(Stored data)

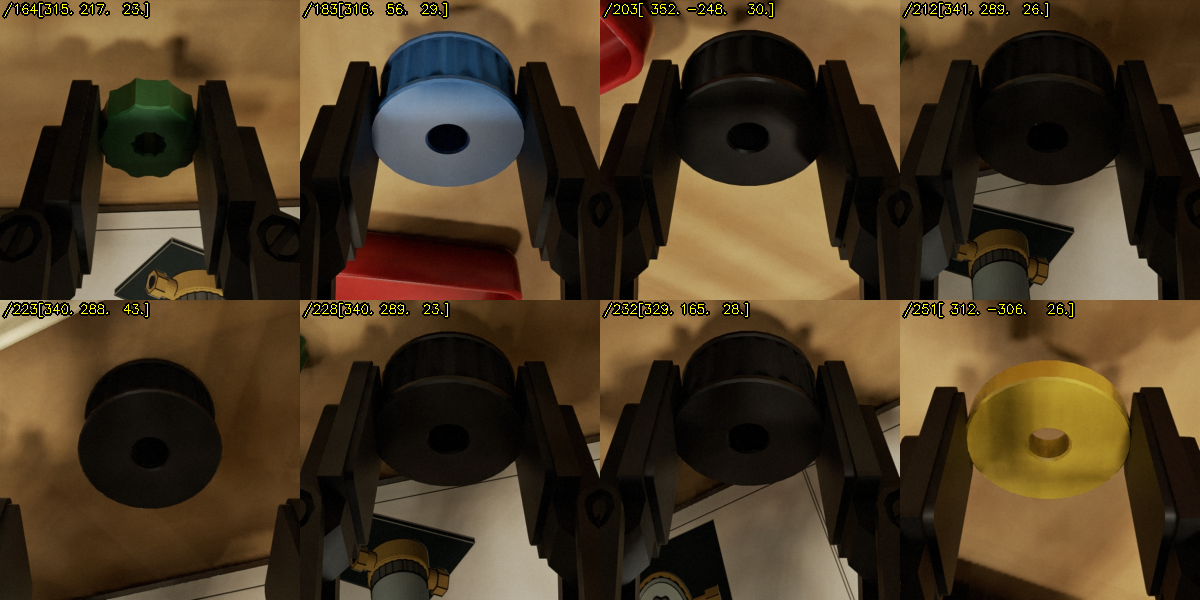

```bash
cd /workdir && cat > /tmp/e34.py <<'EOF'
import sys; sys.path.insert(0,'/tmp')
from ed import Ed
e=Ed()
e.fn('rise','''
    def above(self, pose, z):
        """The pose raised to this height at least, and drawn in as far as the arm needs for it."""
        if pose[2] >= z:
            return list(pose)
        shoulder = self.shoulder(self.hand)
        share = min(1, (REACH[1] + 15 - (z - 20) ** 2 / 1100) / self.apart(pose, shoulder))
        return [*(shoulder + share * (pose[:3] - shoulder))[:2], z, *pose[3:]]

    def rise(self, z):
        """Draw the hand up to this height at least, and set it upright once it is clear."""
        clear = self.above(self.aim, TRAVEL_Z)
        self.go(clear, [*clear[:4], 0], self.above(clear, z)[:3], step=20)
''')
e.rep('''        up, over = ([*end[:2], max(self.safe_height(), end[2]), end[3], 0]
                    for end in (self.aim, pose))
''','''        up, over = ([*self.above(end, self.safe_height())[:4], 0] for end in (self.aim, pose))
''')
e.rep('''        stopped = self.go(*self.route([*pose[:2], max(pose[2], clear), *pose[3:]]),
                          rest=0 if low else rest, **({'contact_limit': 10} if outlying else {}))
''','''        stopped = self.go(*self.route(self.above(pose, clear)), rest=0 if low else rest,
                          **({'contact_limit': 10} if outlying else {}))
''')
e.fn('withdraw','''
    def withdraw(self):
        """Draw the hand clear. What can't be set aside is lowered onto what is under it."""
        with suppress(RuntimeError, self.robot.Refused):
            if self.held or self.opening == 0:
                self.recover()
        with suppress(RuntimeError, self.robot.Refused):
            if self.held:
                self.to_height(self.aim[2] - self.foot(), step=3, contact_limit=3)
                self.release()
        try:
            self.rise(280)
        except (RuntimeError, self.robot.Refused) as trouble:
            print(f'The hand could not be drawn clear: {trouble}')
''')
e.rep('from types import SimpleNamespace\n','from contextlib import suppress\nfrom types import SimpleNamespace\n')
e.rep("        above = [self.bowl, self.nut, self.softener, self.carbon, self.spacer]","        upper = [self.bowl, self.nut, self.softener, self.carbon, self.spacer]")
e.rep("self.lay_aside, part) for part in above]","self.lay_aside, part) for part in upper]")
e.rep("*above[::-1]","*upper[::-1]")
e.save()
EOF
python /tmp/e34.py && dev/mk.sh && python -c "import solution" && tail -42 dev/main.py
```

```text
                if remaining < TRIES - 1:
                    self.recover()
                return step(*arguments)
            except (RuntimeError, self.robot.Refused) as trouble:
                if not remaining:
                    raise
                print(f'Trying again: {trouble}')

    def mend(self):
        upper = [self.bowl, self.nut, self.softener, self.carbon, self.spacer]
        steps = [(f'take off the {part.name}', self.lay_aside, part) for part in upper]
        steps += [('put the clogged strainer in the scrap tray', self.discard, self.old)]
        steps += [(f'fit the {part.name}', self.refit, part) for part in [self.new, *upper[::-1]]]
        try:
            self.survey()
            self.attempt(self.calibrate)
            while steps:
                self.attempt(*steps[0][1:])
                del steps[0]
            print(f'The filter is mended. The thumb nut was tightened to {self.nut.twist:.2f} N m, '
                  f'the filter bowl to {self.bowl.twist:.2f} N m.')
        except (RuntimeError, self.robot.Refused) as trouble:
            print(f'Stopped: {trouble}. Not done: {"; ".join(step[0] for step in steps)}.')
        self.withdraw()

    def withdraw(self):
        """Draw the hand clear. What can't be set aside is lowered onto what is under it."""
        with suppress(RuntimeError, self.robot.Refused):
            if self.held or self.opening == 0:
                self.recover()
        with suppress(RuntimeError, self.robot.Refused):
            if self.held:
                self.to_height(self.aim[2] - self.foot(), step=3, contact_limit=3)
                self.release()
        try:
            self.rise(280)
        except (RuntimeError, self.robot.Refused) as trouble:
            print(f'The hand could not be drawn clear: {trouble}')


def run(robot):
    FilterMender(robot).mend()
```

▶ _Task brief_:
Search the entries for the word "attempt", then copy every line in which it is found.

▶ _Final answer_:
            self.attempt(self.calibrate)
                self.attempt(*steps[0][1:])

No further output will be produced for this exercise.